Se hace raro ver a Dani de la Orden a los mandos de un producto tan prefabricado como este. El realizador catalán, que en poco más de dos años nos había hecho llegar un díptico entretenido y curioso compuesto por Barcelona, noche de verano y Barcelona, noche de invierno, se suma a un proyecto pergeñado por El Terrat y que se ha diseñado a mayor gloria de sus dos protagonistas, un Berto Romero que cada vez cuenta con más espacio en la cartelera (sin que sus dotes actorales sean nada del otro mundo, pese a las nominaciones a los Goya) y un Andreu Buenafuente que siempre ha sabido destacar en su faceta de showman y presentador, pero que no es un actor propiamente dicho (sus cameos en la saga de Torrente deberían ser su techo en la profesión, imaginamos).

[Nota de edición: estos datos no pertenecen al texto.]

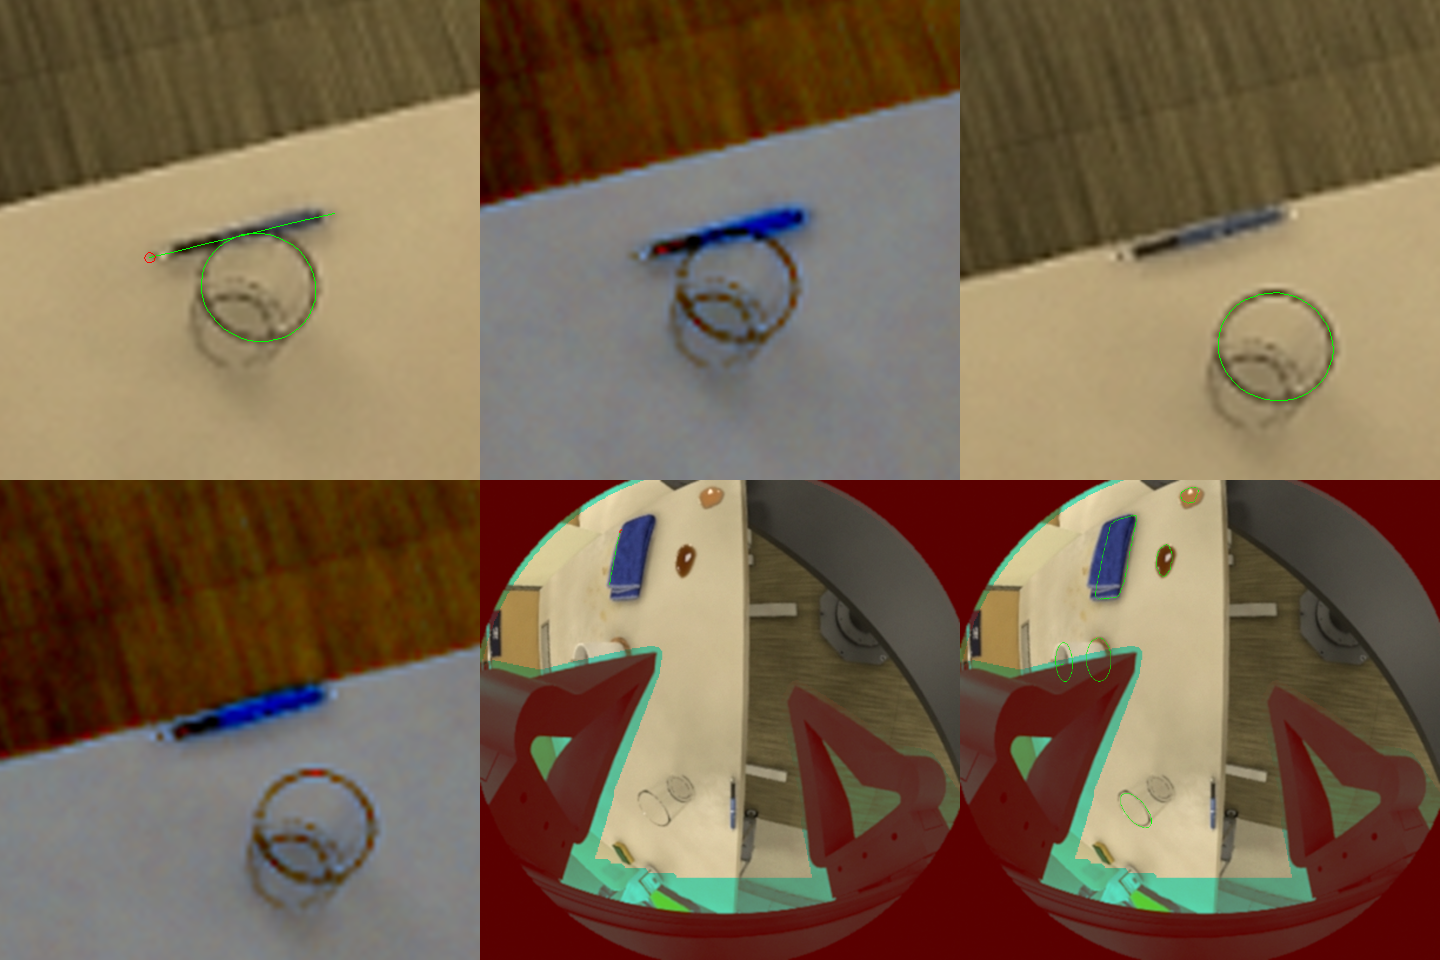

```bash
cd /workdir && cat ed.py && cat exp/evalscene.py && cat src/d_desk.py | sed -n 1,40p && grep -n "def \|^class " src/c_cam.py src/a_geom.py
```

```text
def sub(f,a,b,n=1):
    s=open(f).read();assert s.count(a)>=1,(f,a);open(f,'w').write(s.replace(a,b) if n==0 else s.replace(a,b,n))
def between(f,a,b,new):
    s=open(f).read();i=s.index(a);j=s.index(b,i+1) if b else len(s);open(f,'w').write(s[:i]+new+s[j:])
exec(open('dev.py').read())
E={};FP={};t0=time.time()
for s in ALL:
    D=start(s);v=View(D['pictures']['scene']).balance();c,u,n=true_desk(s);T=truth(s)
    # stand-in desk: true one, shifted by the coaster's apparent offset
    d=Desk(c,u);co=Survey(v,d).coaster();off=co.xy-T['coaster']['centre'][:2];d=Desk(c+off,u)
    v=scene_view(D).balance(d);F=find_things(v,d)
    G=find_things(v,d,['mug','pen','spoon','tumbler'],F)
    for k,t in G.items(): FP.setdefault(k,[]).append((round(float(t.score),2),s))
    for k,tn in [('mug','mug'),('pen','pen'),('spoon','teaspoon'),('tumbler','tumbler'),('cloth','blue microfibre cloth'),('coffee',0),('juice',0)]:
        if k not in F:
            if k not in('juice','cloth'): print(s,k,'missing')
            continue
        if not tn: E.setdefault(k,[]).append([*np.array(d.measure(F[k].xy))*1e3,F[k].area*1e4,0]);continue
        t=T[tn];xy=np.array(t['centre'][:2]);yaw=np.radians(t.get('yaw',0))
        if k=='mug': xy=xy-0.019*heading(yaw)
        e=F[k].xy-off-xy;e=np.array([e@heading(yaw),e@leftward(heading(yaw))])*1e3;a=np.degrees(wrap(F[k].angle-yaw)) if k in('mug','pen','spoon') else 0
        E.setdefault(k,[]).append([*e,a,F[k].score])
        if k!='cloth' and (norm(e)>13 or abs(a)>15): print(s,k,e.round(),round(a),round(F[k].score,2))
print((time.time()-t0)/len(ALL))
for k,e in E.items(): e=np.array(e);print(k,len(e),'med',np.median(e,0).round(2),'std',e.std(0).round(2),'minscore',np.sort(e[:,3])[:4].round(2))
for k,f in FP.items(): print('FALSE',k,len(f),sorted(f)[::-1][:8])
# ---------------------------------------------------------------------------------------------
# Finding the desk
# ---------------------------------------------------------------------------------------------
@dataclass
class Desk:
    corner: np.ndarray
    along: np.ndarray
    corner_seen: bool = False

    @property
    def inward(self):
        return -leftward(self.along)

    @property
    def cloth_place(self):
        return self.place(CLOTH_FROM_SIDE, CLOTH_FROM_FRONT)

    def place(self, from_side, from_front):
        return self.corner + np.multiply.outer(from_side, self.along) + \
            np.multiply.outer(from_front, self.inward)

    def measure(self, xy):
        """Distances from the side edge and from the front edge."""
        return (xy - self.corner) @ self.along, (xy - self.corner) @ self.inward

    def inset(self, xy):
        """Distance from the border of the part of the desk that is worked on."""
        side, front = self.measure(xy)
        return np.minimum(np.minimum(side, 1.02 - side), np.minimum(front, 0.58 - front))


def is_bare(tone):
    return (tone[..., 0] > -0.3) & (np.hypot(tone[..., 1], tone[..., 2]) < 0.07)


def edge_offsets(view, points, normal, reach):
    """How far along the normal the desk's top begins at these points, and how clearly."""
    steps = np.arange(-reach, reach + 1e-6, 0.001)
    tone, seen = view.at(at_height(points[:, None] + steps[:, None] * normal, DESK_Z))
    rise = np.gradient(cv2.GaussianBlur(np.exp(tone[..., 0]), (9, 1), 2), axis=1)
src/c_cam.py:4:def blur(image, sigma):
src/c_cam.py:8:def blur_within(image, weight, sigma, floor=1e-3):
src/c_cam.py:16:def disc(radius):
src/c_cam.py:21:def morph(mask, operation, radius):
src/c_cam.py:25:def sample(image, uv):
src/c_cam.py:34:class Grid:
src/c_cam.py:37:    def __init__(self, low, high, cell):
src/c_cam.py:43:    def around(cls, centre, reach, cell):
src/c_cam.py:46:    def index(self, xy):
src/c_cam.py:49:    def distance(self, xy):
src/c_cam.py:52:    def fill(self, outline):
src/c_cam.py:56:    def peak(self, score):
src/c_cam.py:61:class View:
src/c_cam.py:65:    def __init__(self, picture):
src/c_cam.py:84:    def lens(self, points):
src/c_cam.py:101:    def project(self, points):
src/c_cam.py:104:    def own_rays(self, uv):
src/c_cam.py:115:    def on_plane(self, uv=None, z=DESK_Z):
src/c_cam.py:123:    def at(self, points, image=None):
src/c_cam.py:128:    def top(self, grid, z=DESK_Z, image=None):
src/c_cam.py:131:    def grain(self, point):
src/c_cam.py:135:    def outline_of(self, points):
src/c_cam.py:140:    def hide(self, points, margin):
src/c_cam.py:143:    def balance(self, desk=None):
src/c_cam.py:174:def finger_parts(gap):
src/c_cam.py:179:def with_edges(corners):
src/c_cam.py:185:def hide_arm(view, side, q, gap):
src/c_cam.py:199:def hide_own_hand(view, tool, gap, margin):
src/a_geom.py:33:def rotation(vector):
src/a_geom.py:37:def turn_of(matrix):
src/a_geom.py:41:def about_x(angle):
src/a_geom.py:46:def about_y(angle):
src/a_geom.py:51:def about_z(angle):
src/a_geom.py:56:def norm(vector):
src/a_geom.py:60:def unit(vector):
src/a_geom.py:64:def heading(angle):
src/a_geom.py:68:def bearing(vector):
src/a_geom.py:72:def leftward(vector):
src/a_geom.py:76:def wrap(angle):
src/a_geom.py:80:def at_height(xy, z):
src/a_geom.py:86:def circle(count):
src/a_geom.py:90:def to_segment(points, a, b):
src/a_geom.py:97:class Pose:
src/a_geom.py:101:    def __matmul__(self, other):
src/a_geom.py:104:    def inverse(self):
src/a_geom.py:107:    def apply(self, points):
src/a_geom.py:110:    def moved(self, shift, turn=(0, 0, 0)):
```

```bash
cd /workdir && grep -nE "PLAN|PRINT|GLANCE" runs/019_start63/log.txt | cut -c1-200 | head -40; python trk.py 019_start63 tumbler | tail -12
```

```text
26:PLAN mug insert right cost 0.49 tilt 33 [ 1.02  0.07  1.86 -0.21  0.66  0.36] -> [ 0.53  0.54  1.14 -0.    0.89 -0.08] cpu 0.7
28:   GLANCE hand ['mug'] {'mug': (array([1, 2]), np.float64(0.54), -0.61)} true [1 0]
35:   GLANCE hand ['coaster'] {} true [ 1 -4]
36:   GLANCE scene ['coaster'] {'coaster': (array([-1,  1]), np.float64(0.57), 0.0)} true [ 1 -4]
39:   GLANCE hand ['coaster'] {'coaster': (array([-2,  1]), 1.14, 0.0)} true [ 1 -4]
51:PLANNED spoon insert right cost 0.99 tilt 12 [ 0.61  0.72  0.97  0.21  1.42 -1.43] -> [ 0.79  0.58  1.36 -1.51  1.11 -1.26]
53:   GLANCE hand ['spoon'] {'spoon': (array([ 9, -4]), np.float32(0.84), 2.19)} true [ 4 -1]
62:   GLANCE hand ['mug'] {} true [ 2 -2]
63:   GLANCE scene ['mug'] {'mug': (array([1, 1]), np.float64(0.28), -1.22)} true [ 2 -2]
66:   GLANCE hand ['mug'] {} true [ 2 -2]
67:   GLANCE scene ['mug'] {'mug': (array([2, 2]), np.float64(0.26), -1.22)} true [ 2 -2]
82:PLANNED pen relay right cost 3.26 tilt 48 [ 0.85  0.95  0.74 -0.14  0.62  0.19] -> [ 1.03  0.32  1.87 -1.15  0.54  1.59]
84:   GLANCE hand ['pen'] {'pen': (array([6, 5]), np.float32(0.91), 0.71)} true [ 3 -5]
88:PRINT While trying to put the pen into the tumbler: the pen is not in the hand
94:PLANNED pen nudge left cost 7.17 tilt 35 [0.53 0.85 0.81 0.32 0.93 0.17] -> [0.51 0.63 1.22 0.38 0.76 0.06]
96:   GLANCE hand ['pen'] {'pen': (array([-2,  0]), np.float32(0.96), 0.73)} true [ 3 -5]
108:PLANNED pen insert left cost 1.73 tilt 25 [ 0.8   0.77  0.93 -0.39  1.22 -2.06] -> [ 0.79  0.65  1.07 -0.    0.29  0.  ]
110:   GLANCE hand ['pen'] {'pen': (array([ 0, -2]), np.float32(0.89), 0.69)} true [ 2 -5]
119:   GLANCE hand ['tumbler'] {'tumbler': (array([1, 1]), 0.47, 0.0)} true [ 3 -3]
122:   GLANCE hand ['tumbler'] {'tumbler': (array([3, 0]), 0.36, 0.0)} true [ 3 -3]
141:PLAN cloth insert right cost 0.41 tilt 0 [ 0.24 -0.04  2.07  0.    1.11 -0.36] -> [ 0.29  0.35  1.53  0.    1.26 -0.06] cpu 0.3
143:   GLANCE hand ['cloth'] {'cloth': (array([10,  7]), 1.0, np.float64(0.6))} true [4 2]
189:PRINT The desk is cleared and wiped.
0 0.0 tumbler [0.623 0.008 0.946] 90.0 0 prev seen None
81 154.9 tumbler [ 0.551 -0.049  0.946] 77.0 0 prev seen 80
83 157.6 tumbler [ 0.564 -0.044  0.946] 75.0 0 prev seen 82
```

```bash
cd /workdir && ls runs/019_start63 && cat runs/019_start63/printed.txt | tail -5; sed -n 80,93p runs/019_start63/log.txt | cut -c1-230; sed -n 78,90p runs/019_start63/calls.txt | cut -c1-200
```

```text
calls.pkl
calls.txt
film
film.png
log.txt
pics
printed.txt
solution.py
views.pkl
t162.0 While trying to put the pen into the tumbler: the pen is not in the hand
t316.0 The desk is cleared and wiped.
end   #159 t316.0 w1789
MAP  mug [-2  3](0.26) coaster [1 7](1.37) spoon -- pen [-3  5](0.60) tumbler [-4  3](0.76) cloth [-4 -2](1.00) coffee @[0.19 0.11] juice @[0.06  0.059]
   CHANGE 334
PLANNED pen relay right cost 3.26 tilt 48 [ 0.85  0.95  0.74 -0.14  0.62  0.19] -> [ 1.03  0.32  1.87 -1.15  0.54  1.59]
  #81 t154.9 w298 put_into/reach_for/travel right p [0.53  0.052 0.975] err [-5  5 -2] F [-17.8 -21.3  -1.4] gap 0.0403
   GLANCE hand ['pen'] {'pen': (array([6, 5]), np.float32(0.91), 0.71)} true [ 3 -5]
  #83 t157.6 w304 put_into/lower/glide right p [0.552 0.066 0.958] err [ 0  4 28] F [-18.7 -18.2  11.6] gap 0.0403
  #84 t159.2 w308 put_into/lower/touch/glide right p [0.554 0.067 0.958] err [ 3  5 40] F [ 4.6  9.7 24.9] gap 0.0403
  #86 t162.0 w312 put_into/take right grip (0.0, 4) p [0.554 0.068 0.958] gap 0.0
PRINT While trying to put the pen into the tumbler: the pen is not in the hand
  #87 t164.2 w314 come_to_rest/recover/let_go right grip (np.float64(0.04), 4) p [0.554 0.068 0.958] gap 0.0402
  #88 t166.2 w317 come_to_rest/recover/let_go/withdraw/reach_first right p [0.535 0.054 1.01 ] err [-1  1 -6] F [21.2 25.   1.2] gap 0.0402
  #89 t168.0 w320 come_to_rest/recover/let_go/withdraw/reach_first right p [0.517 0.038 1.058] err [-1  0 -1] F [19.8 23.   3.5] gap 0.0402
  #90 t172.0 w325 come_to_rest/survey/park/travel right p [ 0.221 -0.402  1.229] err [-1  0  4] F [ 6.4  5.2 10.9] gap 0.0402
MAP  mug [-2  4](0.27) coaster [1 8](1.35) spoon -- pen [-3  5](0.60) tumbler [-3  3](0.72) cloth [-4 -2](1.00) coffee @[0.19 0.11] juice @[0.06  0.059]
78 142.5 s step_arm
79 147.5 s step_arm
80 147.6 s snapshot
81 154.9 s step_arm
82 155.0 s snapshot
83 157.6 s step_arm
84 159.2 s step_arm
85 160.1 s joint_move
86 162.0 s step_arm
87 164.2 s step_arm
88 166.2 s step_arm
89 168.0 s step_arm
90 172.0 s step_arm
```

Si nos ponemos a repasar otras parejas cómicas televisivas que dieron el salto a la gran pantalla, el poso amargo que nos dejaron –si es que somos capaces de recordar algunos de aquellos engendros fílmicos– no augura nada bueno para El pregón. Las experiencias previas con Martes y Trece, Cruz y Raya, Los Hermanos Calatrava, el Dúo Sacapuntas o Los Morancos animan a no entrar en la sala de proyección, pero la innegable química entre Buenafuente y Romero –comprobable cada semana tanto en televisión como en el programa radiofónico Nadie sabe nada– sirve de aliciente para sentarse en la butaca a ver qué ha surgido de la pluma de Daniel González (colaborador habitual del realizador de la cinta) y David Serrano, en su día guionista de las dignas El otro lado de la cama o Días de fútbol.
Es obvio que El pregón surge al rebufo de Ocho apellidos vascos y su secuela –no en vano la idea original surge de Diego San José, guionista de aquellas–, y que otra vez asistimos a una comedia donde se contrastan dos ambientes distintos para crear el humor viendo cómo algún personaje intenta sobrevivir en un entorno chocante: de nuevo hay que recordar la influencia de Bienvenidos al norte (Dany Boon, 2008) sobre este renacer del subgénero “qué brutos son en los pueblos”, que en los últimos años ha ido dando muestras de relativa buena salud con Primos, Que se mueran los feos o Las ovejas no pierden el tren.
Lo mejor del film es la buena interacción entre los protagonistas, que consiguen sacar adelante algunos momentos ciertamente bochornosos. Hay risas, qué duda cabe, pero en general el guión deja entrever una desgana importante por parte de sus responsables, que deberían haberse estudiado mejor la filmografía de Luis García Berlanga. La mano del director también deja una sensación de ir a medio gas, con un tufo de telefilme únicamente roto por pequeños trucos de realización que evitan que el resultado final se hunda en la miseria más absoluta.
Hay que agradecer la breve duración de la película, aunque nos tememos que se ha logrado merced a aplicar tijeretazos inmisericordes en la sala de montaje, intentando salvar ciertos momentos de vergüenza ajena. Ello conlleva que el ritmo se resienta, y que la trama avance a trompicones. Menos mal que, para compensar algo la balanza, se ha contando con The Pinker Tones en la parte musical para conseguir retrotraernos a esa época de finales de los ochenta y principios de los noventa en que grupos como el de los protagonistas copaban las listas –curioso el cameo del videojockey Fernandisco, por cierto–, y donde tonadas horteras pero pegadizas como las que pueblan la película nos hacían bailar en las discotecas.